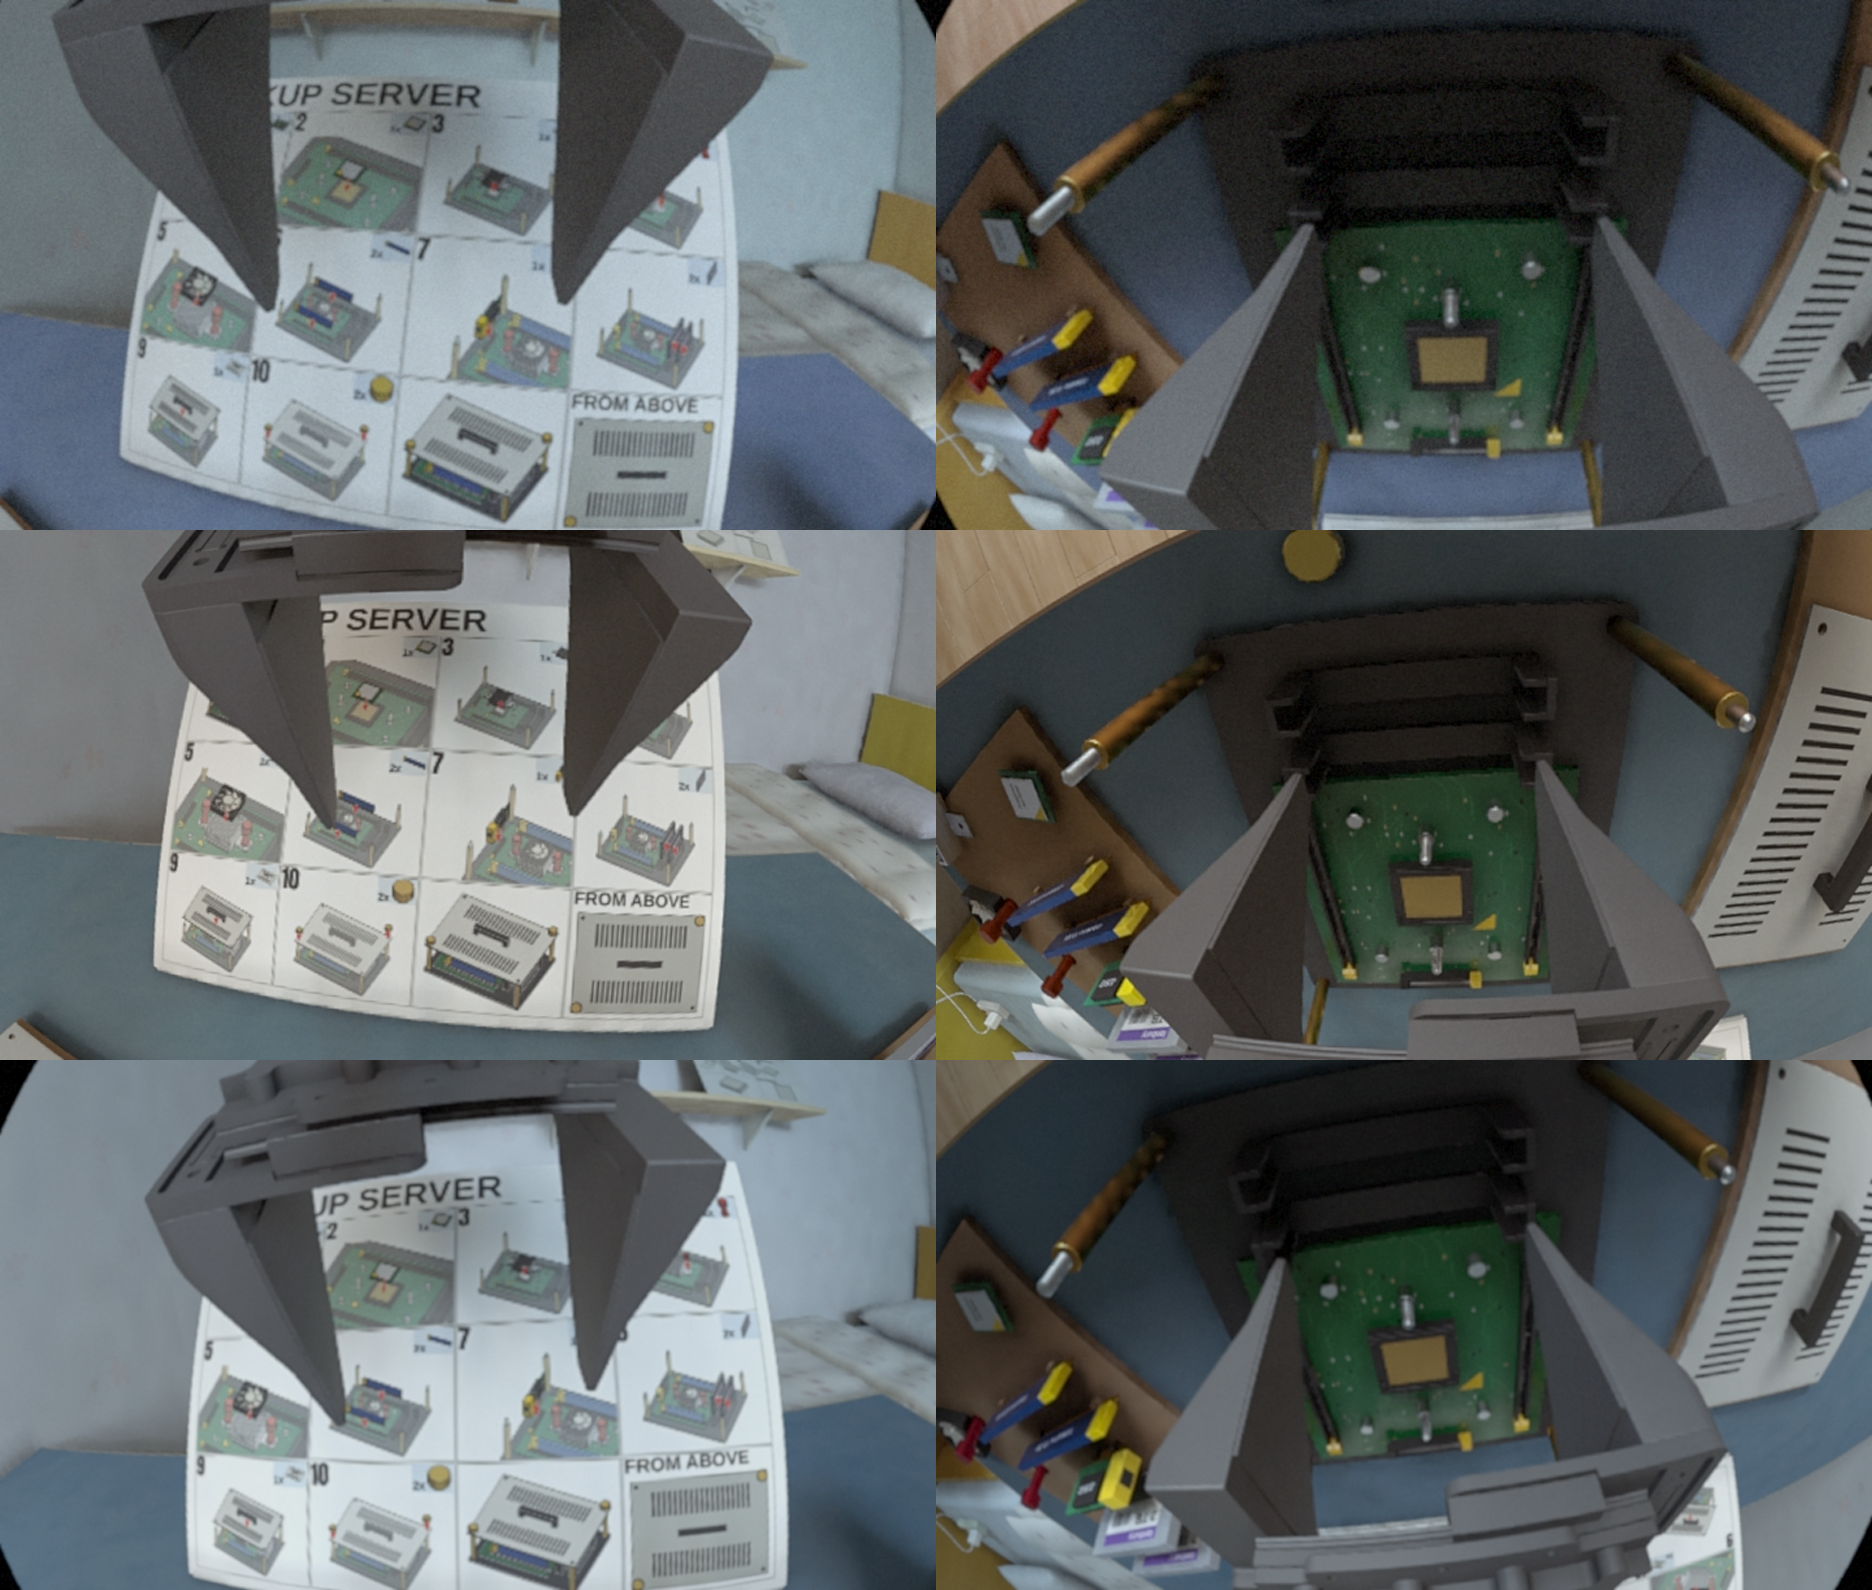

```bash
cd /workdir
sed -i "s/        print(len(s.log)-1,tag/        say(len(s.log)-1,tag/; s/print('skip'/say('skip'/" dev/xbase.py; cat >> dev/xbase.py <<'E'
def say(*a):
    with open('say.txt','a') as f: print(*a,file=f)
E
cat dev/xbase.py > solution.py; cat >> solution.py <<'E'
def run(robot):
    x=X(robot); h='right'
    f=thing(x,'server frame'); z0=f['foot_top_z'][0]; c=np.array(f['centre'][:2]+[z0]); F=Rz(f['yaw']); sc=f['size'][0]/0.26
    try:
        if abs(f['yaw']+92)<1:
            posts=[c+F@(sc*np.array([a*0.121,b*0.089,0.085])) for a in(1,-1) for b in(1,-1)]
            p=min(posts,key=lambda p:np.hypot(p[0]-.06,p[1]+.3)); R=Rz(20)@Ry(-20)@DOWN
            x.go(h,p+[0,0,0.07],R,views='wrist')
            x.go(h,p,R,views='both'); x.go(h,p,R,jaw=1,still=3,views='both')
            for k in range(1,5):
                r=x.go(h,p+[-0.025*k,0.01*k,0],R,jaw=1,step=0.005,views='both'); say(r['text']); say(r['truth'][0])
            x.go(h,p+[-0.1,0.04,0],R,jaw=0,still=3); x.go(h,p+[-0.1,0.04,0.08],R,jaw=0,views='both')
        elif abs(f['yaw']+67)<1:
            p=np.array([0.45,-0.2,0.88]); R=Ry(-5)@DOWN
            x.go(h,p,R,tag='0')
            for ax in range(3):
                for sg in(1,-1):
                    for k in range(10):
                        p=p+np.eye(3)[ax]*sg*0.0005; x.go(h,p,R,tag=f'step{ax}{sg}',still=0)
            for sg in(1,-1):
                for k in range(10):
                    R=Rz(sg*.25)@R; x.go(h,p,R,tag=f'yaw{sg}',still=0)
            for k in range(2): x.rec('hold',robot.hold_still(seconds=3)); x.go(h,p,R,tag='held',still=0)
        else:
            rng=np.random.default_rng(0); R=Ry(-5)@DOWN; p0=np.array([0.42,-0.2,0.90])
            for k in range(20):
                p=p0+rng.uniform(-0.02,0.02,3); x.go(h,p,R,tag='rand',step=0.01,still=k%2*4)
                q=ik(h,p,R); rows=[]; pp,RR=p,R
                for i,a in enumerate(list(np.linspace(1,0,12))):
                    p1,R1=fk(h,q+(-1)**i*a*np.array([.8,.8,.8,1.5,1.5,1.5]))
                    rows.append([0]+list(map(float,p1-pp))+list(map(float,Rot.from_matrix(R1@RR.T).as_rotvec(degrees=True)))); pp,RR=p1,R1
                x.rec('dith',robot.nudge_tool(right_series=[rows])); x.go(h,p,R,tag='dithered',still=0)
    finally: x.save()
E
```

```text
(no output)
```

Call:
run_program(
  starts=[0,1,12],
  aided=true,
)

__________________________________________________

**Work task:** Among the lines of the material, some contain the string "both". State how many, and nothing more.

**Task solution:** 3